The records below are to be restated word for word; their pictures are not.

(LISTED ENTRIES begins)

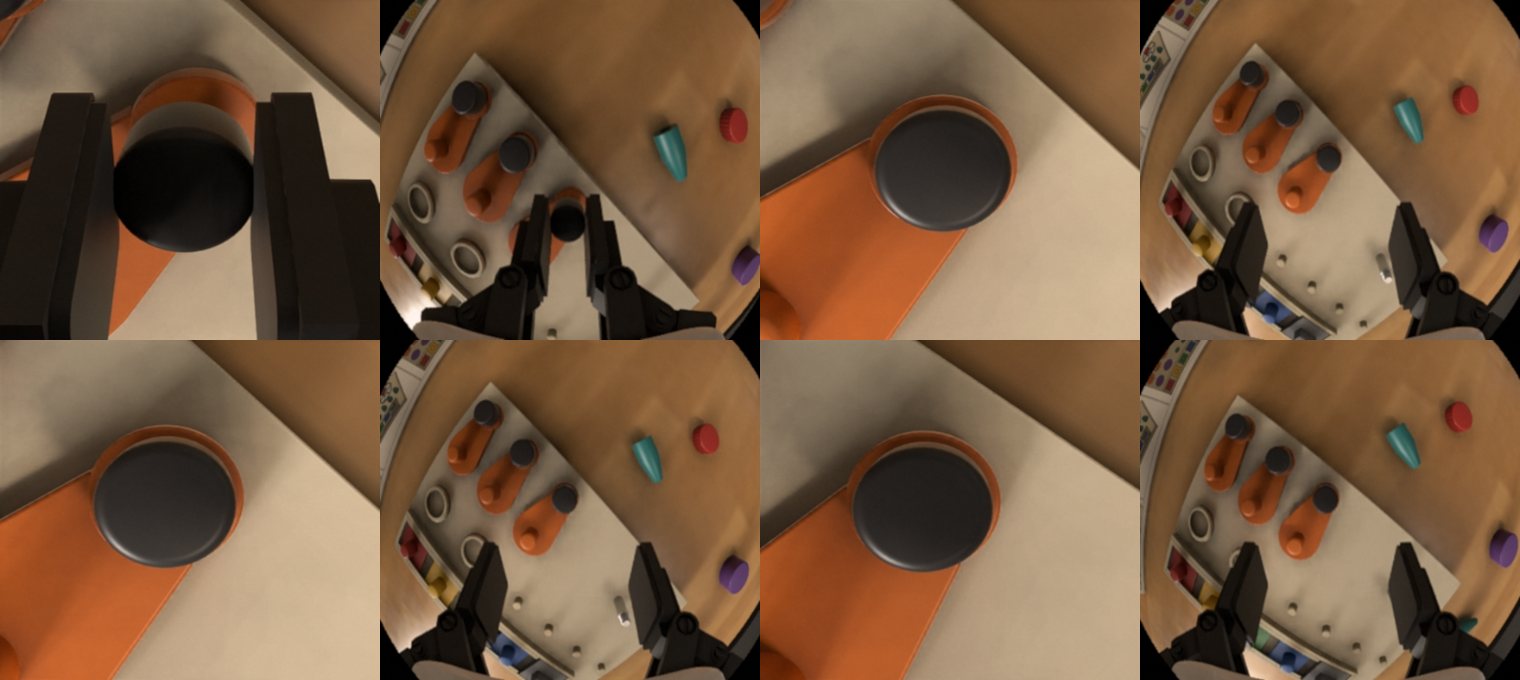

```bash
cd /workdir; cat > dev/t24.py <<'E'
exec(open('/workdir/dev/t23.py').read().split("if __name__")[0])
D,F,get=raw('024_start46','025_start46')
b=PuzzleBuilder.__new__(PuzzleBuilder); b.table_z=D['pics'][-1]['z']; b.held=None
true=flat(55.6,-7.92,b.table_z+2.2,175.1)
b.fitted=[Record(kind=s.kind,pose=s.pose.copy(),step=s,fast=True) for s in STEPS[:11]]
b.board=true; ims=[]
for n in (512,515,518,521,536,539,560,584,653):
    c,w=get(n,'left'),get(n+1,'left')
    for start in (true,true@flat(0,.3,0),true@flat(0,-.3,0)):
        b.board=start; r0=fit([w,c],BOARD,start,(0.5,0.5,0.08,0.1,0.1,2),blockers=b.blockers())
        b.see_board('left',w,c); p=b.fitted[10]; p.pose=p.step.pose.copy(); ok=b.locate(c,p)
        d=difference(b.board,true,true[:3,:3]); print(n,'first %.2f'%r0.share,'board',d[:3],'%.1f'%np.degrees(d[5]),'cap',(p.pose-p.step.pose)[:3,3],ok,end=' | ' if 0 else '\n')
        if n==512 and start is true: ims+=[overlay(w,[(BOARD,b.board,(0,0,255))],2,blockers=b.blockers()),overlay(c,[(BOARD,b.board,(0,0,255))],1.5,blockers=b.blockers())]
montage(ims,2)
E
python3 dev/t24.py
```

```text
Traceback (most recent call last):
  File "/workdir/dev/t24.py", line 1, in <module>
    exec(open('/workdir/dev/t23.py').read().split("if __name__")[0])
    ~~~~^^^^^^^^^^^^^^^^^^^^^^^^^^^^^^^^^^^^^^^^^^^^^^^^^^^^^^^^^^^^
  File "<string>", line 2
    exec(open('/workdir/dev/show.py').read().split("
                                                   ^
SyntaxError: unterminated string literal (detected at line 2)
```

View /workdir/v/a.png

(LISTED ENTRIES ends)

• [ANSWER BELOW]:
```bash
cd /workdir; cat > dev/t24.py <<'E'
exec(open('/workdir/dev/t23.py').read().split("if __name__")[0])
D,F,get=raw('024_start46','025_start46')
b=PuzzleBuilder.__new__(PuzzleBuilder); b.table_z=D['pics'][-1]['z']; b.held=None
true=flat(55.6,-7.92,b.table_z+2.2,175.1)
b.fitted=[Record(kind=s.kind,pose=s.pose.copy(),step=s,fast=True) for s in STEPS[:11]]
b.board=true; ims=[]
for n in (512,515,518,521,536,539,560,584,653):
    c,w=get(n,'left'),get(n+1,'left')
    for start in (true,true@flat(0,.3,0),true@flat(0,-.3,0)):
        b.board=start; r0=fit([w,c],BOARD,start,(0.5,0.5,0.08,0.1,0.1,2),blockers=b.blockers())
        b.see_board('left',w,c); p=b.fitted[10]; p.pose=p.step.pose.copy(); ok=b.locate(c,p)
        d=difference(b.board,true,true[:3,:3]); print(n,'first %.2f'%r0.share,'board',d[:3],'%.1f'%np.degrees(d[5]),'cap',(p.pose-p.step.pose)[:3,3],ok,end=' | ' if 0 else '\n')
        if n==512 and start is true: ims+=[overlay(w,[(BOARD,b.board,(0,0,255))],2,blockers=b.blockers()),overlay(c,[(BOARD,b.board,(0,0,255))],1.5,blockers=b.blockers())]
montage(ims,2)
E
python3 dev/t24.py
```

```text
Traceback (most recent call last):
  File "/workdir/dev/t24.py", line 1, in <module>
    exec(open('/workdir/dev/t23.py').read().split("if __name__")[0])
    ~~~~^^^^^^^^^^^^^^^^^^^^^^^^^^^^^^^^^^^^^^^^^^^^^^^^^^^^^^^^^^^^
  File "<string>", line 2
    exec(open('/workdir/dev/show.py').read().split("
                                                   ^
SyntaxError: unterminated string literal (detected at line 2)
```

View /workdir/v/a.png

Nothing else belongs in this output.